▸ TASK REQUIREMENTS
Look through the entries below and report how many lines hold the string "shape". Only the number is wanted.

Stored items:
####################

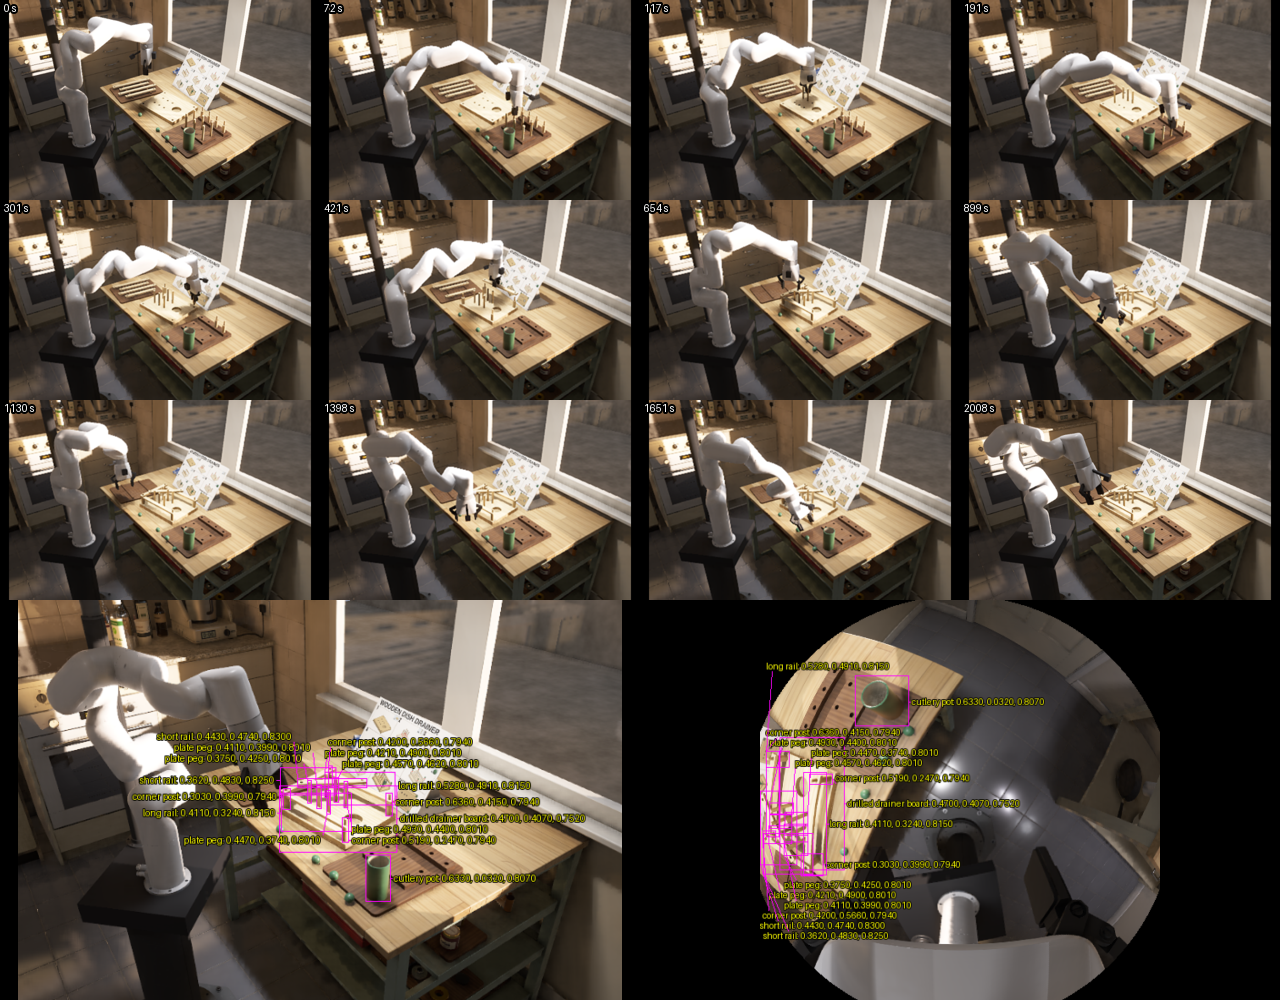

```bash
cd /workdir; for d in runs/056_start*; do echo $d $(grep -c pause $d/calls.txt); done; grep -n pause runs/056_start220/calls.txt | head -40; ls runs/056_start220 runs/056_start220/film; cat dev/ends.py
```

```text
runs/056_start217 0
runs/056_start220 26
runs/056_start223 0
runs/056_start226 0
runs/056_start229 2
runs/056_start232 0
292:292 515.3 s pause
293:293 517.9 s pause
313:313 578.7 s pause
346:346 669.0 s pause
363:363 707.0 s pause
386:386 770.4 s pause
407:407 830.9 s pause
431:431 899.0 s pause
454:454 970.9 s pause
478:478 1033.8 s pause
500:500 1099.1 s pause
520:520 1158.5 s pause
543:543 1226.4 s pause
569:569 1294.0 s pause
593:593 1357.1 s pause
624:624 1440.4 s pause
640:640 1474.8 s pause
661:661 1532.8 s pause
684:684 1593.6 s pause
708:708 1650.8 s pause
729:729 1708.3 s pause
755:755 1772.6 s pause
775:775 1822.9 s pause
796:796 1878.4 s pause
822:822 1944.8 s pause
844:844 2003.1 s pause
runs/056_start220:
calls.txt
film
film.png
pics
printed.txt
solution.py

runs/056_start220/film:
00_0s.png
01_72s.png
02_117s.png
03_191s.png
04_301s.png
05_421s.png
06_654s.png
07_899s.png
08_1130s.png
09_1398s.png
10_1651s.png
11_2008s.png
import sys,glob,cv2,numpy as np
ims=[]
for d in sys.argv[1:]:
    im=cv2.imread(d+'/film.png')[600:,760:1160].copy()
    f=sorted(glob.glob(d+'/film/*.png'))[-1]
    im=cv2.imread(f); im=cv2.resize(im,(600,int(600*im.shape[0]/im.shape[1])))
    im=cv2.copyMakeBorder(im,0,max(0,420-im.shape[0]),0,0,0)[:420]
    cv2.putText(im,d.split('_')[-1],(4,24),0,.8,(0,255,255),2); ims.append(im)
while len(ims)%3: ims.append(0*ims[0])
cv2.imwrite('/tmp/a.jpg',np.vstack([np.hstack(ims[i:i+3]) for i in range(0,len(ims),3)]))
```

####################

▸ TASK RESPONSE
2